Delapan juta kanak-kanak
menghadapi satu jalan panjang,
tanpa pilihan,
tanpa pepohonan,
tanpa dangau persinggahan,
tanpa ada bayangan ujungnya.
……………….
Menghisap udara
yang disemprot deodorant,
aku melihat sarjana-sarjana menganggur
berpeluh di jalan raya;
aku melihat wanita bunting
antri uang pensiun.
Dan di langit;
para tekhnokrat berkata:
bahwa bangsa kita adalah malas,
bahwa bangsa mesti dibangun;
mesti di-up-grade
disesuaikan dengan tekhnologi yang diimpor
Gunung-gunung menjulang.
Langit pesta warna di dalam senjakala
Dan aku melihat
protes-protes yang terpendam,
terhimpit di bawah tilam.
Kegeraman yang terbungkam milik Taufik Ismail di kumpulan puisi “Tirani dan Benteng” kala merekam jejak mahasiswa Angkatan 1966
TIRANI
Sebuah Jaket Berlumur Darah
Sebuah jaket berlumur darah
Kami semua telah menatapmu
Telah berbagi duka yang agung
Dalam kepedihan bertahun-tahun
Sebuah sungai membatasi kita
Di bawah terik matahari Jakarta
Antara kebebasan dan penindasan
Berlapis senjata dan sangkur baja
Akan mundurkah kita sekarang
Seraya mengucapkan ‘Selamat tinggal perjuangan’
Berikrar setia kepada tirani
Dan mengenakan baju kebesaran sang pelayan?
Spanduk kumal itu, ya spanduk itu
Kami semua telah menatapmu
Dan di atas bangunan-bangunan
Menunduk bendera setengah tiang
Pesan itu telah sampai kemana-mana
Melalui kendaraan yang melintas
Abang-abang beca, kuli-kuli pelabuhan
Teriakan-teriakan di atap bis kota, pawai-pawai perkasa
Prosesi jenazah ke pemakaman
Mereka berkata
Semuanya berkata
LANJUTKAN PERJUANGAN!
1966
Keterpesonaan Sapardi Djoko Damono melulu pada hujan,
Kuhentikan Hujan
kuhentikan hujan.

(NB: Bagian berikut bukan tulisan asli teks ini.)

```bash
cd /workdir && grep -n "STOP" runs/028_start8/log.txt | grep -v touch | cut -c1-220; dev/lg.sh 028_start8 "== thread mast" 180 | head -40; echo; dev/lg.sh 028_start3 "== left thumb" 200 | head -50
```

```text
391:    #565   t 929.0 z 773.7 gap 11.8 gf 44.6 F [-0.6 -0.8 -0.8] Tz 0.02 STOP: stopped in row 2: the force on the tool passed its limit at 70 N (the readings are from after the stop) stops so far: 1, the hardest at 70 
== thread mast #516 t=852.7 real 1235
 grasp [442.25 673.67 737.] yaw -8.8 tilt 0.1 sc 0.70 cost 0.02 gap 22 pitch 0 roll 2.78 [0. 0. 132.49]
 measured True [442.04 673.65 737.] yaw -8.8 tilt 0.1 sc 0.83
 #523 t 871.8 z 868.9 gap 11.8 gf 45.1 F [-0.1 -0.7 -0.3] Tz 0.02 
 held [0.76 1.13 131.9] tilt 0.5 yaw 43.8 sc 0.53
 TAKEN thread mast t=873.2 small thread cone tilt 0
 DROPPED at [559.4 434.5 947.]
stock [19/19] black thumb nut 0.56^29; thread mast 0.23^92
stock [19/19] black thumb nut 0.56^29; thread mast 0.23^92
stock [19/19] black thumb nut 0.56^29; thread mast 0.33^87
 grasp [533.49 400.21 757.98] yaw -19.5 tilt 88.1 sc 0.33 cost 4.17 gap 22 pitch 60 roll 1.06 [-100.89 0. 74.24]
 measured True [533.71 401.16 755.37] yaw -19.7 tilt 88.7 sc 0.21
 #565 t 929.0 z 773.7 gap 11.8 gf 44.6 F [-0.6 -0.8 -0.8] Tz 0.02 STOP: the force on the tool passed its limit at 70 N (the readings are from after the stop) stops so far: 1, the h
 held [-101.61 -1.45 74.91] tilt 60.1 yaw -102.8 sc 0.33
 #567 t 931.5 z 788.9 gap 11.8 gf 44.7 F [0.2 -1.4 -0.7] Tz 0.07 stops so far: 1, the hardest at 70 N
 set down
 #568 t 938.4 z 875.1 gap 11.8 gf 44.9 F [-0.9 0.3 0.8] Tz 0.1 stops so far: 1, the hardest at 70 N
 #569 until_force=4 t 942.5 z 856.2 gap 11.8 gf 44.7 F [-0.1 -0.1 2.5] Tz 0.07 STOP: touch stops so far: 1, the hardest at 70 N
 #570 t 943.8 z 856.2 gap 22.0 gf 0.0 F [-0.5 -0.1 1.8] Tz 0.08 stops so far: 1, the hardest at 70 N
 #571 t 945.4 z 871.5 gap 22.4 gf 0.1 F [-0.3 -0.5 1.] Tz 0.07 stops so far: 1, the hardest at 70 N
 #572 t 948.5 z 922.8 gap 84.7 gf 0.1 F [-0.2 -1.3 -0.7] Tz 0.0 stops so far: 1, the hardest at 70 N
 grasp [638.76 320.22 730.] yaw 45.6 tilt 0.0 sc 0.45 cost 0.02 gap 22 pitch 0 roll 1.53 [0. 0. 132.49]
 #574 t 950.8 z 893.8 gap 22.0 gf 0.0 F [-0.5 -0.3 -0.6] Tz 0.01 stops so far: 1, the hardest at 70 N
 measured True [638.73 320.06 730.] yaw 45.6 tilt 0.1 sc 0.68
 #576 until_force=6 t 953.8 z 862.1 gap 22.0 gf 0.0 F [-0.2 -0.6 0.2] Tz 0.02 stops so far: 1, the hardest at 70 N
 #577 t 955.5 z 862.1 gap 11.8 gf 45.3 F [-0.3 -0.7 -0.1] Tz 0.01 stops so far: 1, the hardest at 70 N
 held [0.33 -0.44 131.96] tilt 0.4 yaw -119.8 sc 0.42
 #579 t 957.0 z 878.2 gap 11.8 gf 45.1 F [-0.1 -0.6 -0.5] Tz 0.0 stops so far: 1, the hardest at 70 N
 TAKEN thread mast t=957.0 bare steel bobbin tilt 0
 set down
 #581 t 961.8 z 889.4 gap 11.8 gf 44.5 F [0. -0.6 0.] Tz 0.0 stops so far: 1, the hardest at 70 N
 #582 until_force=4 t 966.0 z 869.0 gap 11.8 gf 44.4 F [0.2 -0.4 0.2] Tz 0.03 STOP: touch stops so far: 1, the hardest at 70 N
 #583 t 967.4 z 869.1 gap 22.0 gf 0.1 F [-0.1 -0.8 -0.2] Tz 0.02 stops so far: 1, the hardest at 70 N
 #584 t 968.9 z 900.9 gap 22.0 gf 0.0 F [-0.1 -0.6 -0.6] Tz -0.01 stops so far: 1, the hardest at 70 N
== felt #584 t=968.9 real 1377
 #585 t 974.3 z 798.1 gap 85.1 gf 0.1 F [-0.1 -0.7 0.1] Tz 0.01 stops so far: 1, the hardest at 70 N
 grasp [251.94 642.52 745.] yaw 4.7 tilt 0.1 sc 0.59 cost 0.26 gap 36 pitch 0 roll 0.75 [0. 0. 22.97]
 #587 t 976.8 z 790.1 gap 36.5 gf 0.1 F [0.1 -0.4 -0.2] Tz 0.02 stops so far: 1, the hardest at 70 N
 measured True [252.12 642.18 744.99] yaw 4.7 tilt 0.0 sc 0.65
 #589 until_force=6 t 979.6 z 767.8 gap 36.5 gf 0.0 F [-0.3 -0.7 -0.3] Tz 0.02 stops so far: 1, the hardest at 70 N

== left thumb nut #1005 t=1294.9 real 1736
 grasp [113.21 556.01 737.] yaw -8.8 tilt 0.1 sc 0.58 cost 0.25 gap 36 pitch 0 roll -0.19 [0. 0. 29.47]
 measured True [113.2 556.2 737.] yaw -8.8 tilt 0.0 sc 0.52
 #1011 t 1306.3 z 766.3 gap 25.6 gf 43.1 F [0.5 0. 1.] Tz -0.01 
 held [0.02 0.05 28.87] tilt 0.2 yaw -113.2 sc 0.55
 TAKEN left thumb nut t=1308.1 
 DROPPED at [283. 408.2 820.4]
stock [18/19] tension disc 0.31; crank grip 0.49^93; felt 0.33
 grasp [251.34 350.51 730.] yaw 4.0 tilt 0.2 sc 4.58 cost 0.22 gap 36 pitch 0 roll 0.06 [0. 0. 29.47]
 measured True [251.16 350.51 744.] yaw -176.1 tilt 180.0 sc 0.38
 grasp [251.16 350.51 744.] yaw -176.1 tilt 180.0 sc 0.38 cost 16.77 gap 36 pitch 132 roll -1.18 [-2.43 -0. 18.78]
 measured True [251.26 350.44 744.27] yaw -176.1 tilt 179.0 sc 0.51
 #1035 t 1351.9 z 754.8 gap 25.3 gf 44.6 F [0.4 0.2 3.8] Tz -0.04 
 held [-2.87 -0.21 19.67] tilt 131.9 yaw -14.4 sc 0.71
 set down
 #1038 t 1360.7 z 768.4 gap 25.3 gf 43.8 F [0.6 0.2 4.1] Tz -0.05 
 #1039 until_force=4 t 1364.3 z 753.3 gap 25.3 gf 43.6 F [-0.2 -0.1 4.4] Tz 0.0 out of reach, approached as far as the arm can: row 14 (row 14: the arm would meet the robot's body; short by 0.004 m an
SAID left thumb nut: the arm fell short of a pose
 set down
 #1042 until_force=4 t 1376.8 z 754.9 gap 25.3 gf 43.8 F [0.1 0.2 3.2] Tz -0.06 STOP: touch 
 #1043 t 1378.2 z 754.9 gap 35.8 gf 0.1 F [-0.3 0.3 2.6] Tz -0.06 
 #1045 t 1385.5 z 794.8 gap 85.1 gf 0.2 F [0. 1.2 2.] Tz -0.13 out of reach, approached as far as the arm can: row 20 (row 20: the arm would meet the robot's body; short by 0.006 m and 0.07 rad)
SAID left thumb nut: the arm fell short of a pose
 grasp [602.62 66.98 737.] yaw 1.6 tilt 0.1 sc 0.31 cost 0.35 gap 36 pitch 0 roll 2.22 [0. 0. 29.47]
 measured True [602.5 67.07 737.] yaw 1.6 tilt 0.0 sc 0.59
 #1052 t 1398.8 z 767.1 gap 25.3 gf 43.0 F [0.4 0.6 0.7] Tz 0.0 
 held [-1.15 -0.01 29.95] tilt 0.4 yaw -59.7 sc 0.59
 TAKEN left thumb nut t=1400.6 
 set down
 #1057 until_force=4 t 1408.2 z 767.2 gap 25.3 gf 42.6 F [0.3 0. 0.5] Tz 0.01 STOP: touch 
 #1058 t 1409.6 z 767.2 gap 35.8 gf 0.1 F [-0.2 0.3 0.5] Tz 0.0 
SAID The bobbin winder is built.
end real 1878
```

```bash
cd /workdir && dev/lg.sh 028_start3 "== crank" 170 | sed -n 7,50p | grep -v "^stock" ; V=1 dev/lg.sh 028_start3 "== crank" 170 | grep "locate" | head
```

Kini matahari
merindukanku, mengangkat kabut pagi pelahan –
ada yang berdenyut
dalam diriku:
menembus tanah basah;
dendam yang dihamilkan hujan
dan cahaya matahari.
Tak bisa kutolak matahari
memaksaku menciptakan bunga-bunga
Kekonyolan syair-syair yang bernas sekaligus cerdas kepunyaan Joko Pinurbo,
Kamus Kecil
Saya dibesarkan oleh Bahasa
Indonesia yang pintar dan lucu, walau
kadang rumit dan membingungkan.
Ia mengajari saya cara mengarang
ilmu sehingga saya tahu bahwa
sumber segala kasih adalah kisah;
Bahwa ingin berawal dari angan
Bahwa Ibu tak pernah kehilangan iba;
Bahwa segala yang baik akan berbiak;
Bahwa orang ramah tidak mudah marah;
Bahwa seorang bintang harus tahan banting;
Bahwa terlampau paham bisa berakibat hampa;
Bahwa orang lebih takut hantu ketibang kepada Tuhan;
Bahwa pemurung tidak pernah merasa gembira, sedangkan pemulung tidak pernah merasa gembala;
Bahwa manusia belajar cinta dari monyet;
Bahwa orang putus asa sering memanggil asu;
Bahasa Indonesiaku yang gundah
membawaku ke sebuah paragraf yang
tersusun di atas tubuhmu.
Malam merangkai kita menjadi kalimat
majemuk bertingkat yang panjang di
mana kau induk kalimat dan aku anak
kalimat.
Ketika induk kalimat bilang pulang,
anak kalimat paham bahwa pulang
adalah masuk ke dalam palung.
Ruang penuh raung, segala kenang
tertidur di dalam kening.
Ketika akhirnya matamu mati, kita
sudah menjadi kalimat tunggal yang
ingin tetap tinggal dan berharap tak
ada yang bakal tanggal.
Puisi adalah napas panjang sebuah bangsa yang terus bergerak. Maka bangsa yang menghargai puisi adalah bangsa yang menghargai relung jiwanya sendiri.